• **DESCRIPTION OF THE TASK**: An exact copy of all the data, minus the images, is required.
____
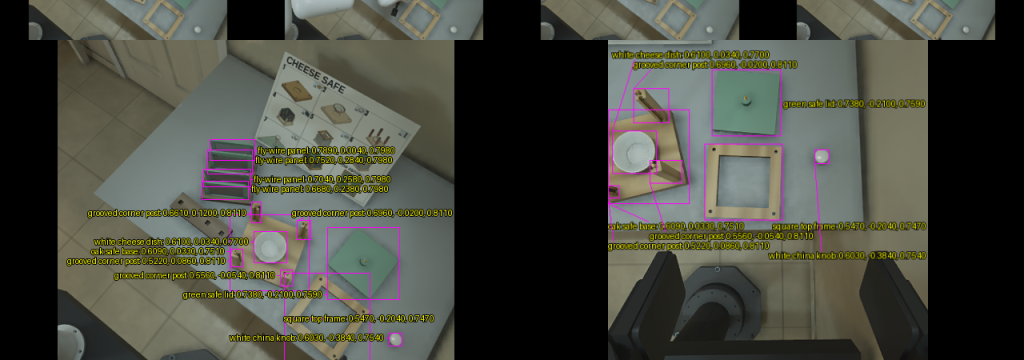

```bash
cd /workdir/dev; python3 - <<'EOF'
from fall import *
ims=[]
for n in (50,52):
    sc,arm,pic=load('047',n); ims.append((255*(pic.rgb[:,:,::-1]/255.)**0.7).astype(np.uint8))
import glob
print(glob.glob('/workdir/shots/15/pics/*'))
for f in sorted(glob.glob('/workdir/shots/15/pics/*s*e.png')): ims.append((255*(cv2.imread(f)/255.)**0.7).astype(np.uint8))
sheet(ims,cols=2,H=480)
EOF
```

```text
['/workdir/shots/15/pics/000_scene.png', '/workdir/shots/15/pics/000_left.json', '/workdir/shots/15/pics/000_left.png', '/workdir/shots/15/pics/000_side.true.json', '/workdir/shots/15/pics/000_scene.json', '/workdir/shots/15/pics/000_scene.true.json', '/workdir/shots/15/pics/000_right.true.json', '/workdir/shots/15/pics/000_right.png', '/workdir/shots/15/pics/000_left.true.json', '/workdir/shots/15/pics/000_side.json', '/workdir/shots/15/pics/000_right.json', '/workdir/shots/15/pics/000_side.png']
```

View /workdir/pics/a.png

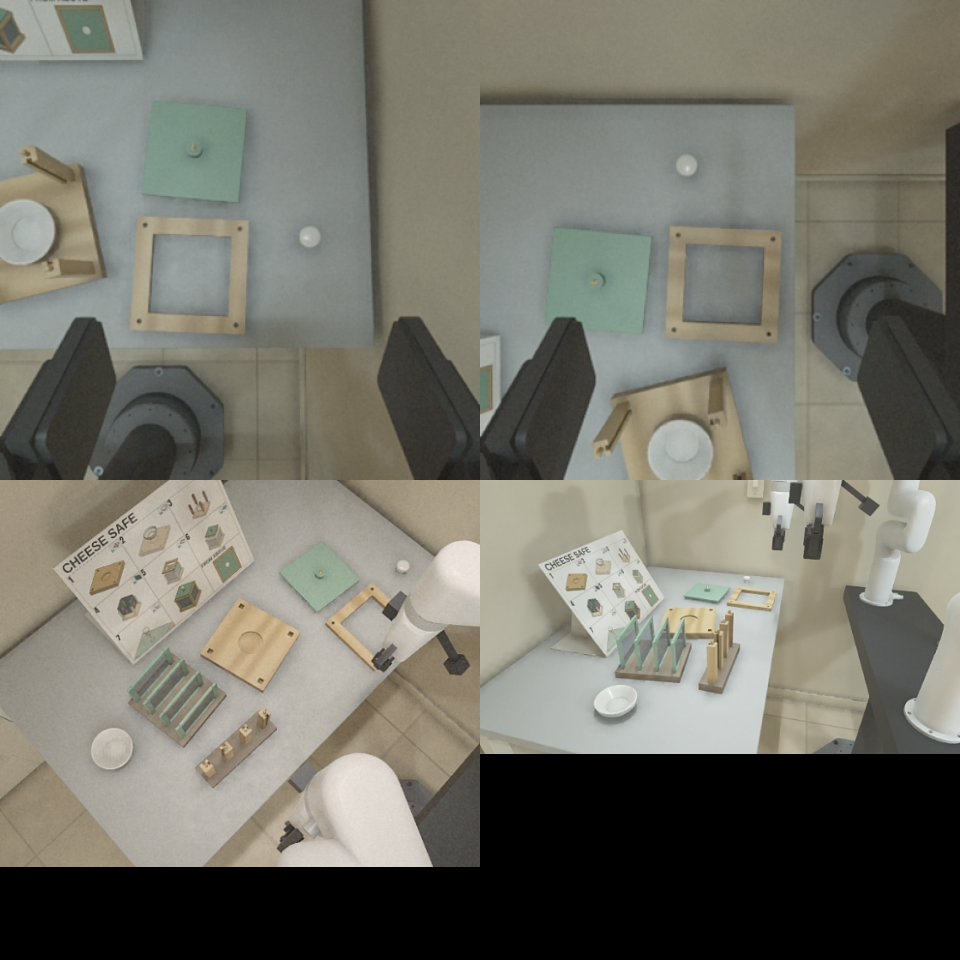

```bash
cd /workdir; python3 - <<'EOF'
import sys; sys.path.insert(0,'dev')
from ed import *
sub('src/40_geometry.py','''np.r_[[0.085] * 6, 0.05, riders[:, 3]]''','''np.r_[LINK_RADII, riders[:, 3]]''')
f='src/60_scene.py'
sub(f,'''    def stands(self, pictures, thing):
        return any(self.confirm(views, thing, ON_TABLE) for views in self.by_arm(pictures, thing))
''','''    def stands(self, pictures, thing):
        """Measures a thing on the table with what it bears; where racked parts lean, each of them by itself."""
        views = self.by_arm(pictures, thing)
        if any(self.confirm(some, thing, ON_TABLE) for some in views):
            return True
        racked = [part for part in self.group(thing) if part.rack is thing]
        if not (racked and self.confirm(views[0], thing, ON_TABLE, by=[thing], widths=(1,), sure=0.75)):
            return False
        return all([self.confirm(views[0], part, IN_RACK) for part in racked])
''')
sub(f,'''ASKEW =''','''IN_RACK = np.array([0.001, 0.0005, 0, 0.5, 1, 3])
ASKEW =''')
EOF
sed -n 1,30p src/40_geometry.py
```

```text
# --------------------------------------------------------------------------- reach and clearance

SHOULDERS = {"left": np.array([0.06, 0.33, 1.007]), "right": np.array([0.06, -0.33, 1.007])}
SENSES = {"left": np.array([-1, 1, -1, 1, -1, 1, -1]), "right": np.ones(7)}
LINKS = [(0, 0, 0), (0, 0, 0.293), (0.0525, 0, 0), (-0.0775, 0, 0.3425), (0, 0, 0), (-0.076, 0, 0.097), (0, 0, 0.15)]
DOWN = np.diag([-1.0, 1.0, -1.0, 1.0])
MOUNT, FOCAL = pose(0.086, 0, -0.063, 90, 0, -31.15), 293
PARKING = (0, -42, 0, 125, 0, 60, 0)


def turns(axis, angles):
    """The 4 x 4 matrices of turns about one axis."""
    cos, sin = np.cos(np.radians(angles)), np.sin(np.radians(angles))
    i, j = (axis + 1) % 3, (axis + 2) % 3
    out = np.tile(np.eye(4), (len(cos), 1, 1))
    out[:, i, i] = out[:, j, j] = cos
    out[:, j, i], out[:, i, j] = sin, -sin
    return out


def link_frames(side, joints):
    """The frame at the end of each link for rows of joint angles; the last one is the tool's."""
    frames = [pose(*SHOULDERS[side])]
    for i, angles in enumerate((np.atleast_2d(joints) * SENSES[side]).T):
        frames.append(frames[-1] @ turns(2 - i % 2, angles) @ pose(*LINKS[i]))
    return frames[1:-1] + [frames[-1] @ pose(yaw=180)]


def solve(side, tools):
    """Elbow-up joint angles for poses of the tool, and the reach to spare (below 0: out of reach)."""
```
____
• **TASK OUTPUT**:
```bash
cd /workdir/dev; python3 - <<'EOF'
from fall import *
ims=[]
for n in (50,52):
    sc,arm,pic=load('047',n); ims.append((255*(pic.rgb[:,:,::-1]/255.)**0.7).astype(np.uint8))
import glob
print(glob.glob('/workdir/shots/15/pics/*'))
for f in sorted(glob.glob('/workdir/shots/15/pics/*s*e.png')): ims.append((255*(cv2.imread(f)/255.)**0.7).astype(np.uint8))
sheet(ims,cols=2,H=480)
EOF
```

```text
['/workdir/shots/15/pics/000_scene.png', '/workdir/shots/15/pics/000_left.json', '/workdir/shots/15/pics/000_left.png', '/workdir/shots/15/pics/000_side.true.json', '/workdir/shots/15/pics/000_scene.json', '/workdir/shots/15/pics/000_scene.true.json', '/workdir/shots/15/pics/000_right.true.json', '/workdir/shots/15/pics/000_right.png', '/workdir/shots/15/pics/000_left.true.json', '/workdir/shots/15/pics/000_side.json', '/workdir/shots/15/pics/000_right.json', '/workdir/shots/15/pics/000_side.png']
```

View /workdir/pics/a.png


```bash
cd /workdir; python3 - <<'EOF'
import sys; sys.path.insert(0,'dev')
from ed import *
sub('src/40_geometry.py','''np.r_[[0.085] * 6, 0.05, riders[:, 3]]''','''np.r_[LINK_RADII, riders[:, 3]]''')
f='src/60_scene.py'
sub(f,'''    def stands(self, pictures, thing):
        return any(self.confirm(views, thing, ON_TABLE) for views in self.by_arm(pictures, thing))
''','''    def stands(self, pictures, thing):
        """Measures a thing on the table with what it bears; where racked parts lean, each of them by itself."""
        views = self.by_arm(pictures, thing)
        if any(self.confirm(some, thing, ON_TABLE) for some in views):
            return True
        racked = [part for part in self.group(thing) if part.rack is thing]
        if not (racked and self.confirm(views[0], thing, ON_TABLE, by=[thing], widths=(1,), sure=0.75)):
            return False
        return all([self.confirm(views[0], part, IN_RACK) for part in racked])
''')
sub(f,'''ASKEW =''','''IN_RACK = np.array([0.001, 0.0005, 0, 0.5, 1, 3])
ASKEW =''')
EOF
sed -n 1,30p src/40_geometry.py
```

```text
# --------------------------------------------------------------------------- reach and clearance

SHOULDERS = {"left": np.array([0.06, 0.33, 1.007]), "right": np.array([0.06, -0.33, 1.007])}
SENSES = {"left": np.array([-1, 1, -1, 1, -1, 1, -1]), "right": np.ones(7)}
LINKS = [(0, 0, 0), (0, 0, 0.293), (0.0525, 0, 0), (-0.0775, 0, 0.3425), (0, 0, 0), (-0.076, 0, 0.097), (0, 0, 0.15)]
DOWN = np.diag([-1.0, 1.0, -1.0, 1.0])
MOUNT, FOCAL = pose(0.086, 0, -0.063, 90, 0, -31.15), 293
PARKING = (0, -42, 0, 125, 0, 60, 0)


def turns(axis, angles):
    """The 4 x 4 matrices of turns about one axis."""
    cos, sin = np.cos(np.radians(angles)), np.sin(np.radians(angles))
    i, j = (axis + 1) % 3, (axis + 2) % 3
    out = np.tile(np.eye(4), (len(cos), 1, 1))
    out[:, i, i] = out[:, j, j] = cos
    out[:, j, i], out[:, i, j] = sin, -sin
    return out


def link_frames(side, joints):
    """The frame at the end of each link for rows of joint angles; the last one is the tool's."""
    frames = [pose(*SHOULDERS[side])]
    for i, angles in enumerate((np.atleast_2d(joints) * SENSES[side]).T):
        frames.append(frames[-1] @ turns(2 - i % 2, angles) @ pose(*LINKS[i]))
    return frames[1:-1] + [frames[-1] @ pose(yaw=180)]


def solve(side, tools):
    """Elbow-up joint angles for poses of the tool, and the reach to spare (below 0: out of reach)."""
```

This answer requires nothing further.